Whatever you want to call it, there’s nothing inherently wrong with wearing low-cut tops, skirts, pants, pantyhose, no pantyhose, and so on (I’ll leave good and bad taste to the fashion experts); it’s up to the looker to decide how to look. And there’s nothing wrong with of-age persons enjoying safe, consensual sex.

Is maintaining “slut” as a “bad word” contributing to slut shaming? Or would it be better to eradicate the word entirely—or strip it of its negative connotations, imbuing it with positive ones? With such a wide definition, all women (and men) might be called sluts. Is it better to say, “No, I’m not a slut—the way I behave is fine?” or “So what if I am a slut? It’s none of your business”?

I don’t have an answer to those questions, and would welcome discussion. If everyone can agree on what the reclamation signifies (that is, not that women may be treated according to the OED definition), reclaiming “slut” is perhaps one way to start breaking down the cultural attitudes that lead to slut shaming.

Placard in the crowd says, “Consent is sexy.” Photo by Matt McKillop.

Slut shaming and rape apology

Sexual assault and rape are unlike any other crimes, because we treat them differently. The law holds thieves and murderers accountable for their actions, but when someone is sexually assaulted, often we look to the victim (female or male) to find out why it happened. Friends, family members, partners, counsellors, police officers might (and you can guarantee at least some will) ask:

  • What were you wearing?
  • Did you lead him/her on?
  • What did you think would happen if you went to place X under Y circumstances?
  • Did you fight him/her off properly?

Or say:

  • But you’re not a virgin anyway.
  • But you’ve said yes to sex with that person before.
  • You should have known.
  • Well, men (if it was a man) aren’t to be trusted.
  • If you don’t go to the police, you must be lying.
  • You’re not acting like a real rape victim would; you just regret the sex.

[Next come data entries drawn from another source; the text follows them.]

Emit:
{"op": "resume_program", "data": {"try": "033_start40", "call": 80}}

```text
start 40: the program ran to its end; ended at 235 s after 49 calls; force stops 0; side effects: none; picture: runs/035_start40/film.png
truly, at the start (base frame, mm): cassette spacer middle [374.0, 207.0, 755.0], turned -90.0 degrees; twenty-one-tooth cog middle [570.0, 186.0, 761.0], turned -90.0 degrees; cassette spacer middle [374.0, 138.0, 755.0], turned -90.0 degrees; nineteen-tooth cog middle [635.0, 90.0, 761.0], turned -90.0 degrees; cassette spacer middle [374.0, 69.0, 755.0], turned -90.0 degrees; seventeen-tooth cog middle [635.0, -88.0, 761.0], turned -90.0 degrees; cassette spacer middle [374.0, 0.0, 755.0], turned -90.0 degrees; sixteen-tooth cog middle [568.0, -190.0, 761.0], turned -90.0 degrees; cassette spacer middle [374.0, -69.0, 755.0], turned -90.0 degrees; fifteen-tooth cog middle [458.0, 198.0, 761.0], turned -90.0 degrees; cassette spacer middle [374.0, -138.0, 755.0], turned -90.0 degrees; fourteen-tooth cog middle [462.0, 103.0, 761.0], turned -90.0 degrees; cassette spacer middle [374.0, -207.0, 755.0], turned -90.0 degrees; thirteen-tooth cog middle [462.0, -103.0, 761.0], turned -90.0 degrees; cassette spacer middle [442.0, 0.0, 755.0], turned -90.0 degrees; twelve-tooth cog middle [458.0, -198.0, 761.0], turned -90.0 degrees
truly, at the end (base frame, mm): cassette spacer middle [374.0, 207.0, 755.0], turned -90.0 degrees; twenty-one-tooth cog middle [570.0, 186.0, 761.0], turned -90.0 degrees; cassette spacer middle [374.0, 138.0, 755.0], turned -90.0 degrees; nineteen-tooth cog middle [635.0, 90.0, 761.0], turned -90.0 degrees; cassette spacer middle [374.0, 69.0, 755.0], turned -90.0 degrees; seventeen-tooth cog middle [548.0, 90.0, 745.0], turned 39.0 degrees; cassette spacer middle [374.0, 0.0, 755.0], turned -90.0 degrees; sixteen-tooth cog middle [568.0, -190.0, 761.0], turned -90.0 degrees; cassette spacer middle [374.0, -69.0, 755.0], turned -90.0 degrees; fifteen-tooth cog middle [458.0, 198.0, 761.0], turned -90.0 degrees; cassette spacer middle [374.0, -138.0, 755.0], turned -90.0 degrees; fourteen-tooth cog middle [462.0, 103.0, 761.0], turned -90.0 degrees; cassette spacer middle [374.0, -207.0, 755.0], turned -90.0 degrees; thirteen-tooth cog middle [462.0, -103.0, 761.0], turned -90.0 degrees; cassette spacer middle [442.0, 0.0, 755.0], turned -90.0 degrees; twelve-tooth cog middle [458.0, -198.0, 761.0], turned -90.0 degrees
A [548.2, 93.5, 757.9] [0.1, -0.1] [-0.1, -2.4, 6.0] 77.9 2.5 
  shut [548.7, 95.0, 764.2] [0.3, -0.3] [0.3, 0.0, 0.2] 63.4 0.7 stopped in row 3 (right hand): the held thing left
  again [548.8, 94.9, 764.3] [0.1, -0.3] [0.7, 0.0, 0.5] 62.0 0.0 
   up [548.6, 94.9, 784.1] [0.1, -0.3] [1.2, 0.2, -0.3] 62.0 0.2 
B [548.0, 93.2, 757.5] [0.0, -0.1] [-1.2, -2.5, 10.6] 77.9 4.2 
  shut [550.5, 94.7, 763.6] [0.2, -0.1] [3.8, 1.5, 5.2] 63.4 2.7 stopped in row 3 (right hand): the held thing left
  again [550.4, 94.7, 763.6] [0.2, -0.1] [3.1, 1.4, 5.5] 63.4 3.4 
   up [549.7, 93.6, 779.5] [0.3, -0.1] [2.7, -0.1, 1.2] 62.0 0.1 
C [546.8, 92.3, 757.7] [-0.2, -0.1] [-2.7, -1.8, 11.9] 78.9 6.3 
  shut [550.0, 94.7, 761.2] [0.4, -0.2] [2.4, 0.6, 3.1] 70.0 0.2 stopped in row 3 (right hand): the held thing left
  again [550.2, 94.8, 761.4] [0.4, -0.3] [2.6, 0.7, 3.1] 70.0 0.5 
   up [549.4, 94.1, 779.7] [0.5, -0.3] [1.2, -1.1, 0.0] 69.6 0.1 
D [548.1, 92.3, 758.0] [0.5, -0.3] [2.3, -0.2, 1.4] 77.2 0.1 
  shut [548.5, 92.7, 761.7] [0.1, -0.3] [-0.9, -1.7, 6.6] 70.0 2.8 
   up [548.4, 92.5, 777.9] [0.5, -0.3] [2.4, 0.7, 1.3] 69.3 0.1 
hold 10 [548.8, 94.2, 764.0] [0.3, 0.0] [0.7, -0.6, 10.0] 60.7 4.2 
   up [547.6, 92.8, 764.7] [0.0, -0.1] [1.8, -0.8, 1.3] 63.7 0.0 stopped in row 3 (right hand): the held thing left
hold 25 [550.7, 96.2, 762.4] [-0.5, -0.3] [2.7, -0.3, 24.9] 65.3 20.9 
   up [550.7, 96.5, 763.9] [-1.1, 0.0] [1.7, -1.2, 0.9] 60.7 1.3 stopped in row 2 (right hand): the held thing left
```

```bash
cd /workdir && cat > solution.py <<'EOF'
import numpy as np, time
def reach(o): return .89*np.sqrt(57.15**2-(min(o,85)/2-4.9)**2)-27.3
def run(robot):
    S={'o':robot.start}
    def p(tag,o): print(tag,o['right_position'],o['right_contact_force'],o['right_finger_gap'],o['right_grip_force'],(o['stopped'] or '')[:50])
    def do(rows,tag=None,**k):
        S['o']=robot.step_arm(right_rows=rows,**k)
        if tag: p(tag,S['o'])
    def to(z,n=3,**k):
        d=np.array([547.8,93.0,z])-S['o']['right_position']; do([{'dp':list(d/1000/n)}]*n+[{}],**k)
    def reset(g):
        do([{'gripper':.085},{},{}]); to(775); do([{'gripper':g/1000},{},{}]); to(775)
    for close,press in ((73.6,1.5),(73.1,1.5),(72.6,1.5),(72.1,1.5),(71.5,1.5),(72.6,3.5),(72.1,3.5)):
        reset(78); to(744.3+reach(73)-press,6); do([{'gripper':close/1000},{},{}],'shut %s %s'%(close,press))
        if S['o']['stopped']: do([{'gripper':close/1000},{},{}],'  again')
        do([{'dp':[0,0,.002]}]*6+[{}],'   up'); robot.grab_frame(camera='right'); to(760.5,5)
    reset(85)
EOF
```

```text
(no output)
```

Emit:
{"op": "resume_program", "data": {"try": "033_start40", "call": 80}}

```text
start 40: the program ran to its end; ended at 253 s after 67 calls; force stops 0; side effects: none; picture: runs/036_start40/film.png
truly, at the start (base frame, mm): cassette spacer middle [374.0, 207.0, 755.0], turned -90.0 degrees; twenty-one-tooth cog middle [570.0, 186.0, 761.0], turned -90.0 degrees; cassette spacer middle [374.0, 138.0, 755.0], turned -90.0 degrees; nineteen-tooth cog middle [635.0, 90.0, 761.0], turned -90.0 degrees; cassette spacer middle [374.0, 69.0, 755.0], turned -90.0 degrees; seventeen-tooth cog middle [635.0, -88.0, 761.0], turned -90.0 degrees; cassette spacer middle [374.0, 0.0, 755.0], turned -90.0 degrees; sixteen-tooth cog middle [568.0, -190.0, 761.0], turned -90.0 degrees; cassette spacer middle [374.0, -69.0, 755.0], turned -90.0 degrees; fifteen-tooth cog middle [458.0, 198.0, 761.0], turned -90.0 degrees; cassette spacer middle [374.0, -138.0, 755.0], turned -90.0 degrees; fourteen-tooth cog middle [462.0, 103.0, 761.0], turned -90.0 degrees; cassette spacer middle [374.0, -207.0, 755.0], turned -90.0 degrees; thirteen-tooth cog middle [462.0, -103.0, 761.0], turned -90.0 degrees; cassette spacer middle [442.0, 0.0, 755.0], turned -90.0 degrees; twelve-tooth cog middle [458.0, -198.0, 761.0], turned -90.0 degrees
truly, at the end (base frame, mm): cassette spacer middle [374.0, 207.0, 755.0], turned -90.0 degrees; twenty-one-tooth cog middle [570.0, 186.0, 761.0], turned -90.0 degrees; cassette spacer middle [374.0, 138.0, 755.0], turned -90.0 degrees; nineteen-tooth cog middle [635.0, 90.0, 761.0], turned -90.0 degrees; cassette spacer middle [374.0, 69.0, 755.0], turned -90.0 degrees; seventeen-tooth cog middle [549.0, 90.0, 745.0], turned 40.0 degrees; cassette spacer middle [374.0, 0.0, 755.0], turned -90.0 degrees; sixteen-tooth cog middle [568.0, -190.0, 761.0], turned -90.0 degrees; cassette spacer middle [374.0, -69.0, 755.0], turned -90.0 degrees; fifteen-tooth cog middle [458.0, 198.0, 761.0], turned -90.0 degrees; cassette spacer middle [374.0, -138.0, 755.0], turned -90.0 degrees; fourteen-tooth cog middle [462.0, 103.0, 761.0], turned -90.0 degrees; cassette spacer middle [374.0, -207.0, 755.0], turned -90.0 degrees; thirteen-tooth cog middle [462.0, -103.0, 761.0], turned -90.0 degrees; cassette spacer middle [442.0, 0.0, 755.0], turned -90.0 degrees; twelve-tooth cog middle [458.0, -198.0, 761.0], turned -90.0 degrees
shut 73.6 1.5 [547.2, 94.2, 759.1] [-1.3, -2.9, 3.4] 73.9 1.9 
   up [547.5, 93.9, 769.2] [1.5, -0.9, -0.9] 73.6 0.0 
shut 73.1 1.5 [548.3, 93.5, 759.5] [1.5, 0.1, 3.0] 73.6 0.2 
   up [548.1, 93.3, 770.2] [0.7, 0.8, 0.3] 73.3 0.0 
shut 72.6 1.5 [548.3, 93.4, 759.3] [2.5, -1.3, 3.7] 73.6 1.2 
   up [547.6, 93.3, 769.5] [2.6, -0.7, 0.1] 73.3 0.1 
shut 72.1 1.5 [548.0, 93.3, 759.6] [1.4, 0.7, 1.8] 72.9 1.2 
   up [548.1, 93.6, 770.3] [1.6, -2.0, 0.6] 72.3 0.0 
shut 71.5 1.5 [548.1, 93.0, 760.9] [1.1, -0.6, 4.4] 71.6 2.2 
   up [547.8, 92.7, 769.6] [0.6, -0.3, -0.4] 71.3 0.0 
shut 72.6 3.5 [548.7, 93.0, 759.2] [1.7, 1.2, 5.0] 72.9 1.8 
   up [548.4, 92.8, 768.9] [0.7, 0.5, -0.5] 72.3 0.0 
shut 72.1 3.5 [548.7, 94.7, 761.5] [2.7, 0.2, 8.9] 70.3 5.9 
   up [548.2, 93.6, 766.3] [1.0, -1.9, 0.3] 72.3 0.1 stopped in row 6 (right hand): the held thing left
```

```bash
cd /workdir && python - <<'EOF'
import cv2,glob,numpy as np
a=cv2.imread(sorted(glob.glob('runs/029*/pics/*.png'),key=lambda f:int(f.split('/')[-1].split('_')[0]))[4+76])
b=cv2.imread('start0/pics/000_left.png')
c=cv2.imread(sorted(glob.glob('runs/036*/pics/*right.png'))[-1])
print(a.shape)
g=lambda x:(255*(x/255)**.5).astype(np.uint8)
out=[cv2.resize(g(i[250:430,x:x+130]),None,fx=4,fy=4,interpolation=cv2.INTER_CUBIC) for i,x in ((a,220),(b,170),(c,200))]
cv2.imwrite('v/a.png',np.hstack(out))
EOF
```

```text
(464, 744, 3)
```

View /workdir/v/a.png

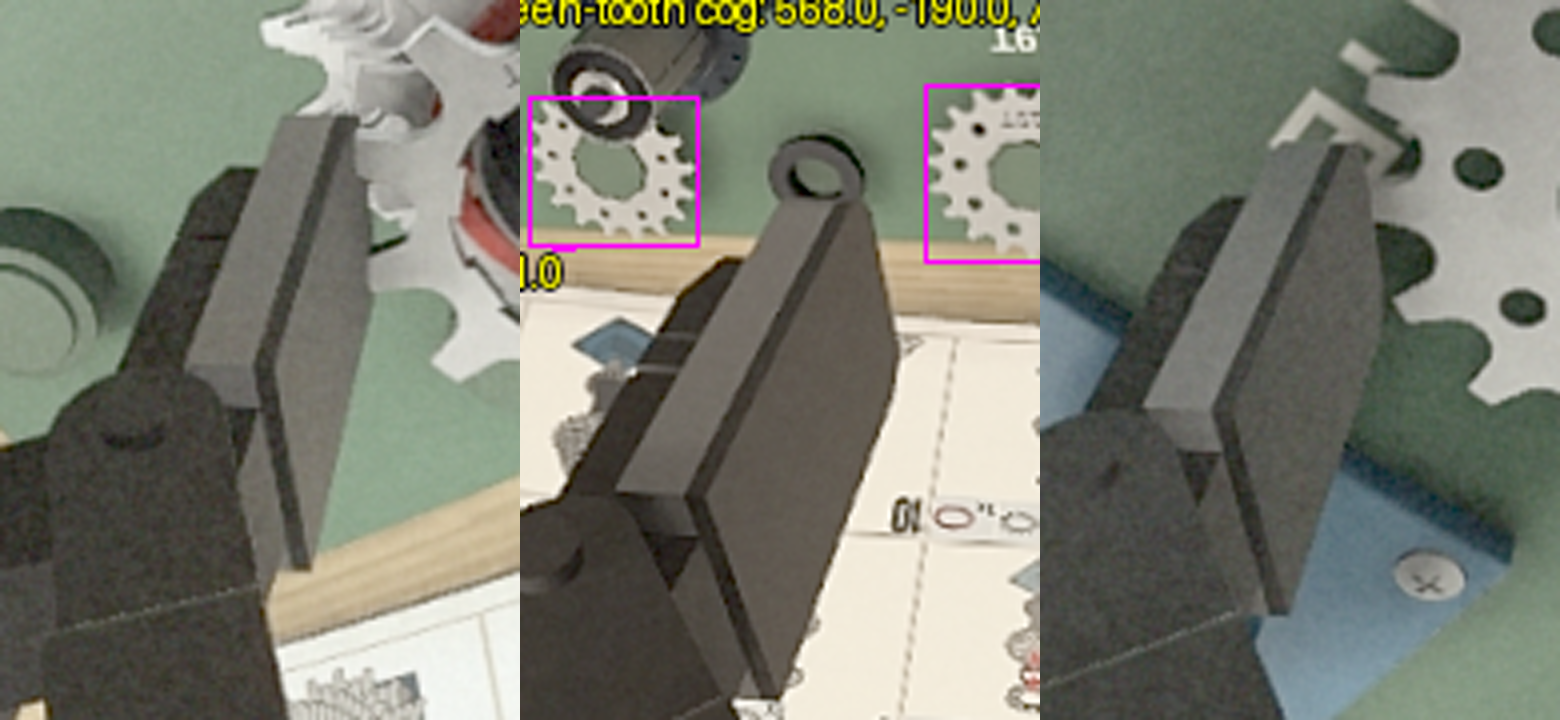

It happens in Australia. Remember footballer Spida Everitt’s comments last year about what a girl should expect when she goes home with a guy? Recall Kerri-Anne Kennerly’s comment around the same time about “stray” women? In court last week, a sex offender (fortunately convicted) argued that he was aroused and provoked by the way Australian women dress. And have a look at this Australian educational video warning against sexting, which places all responsibility—and shame—onto the photographed girl.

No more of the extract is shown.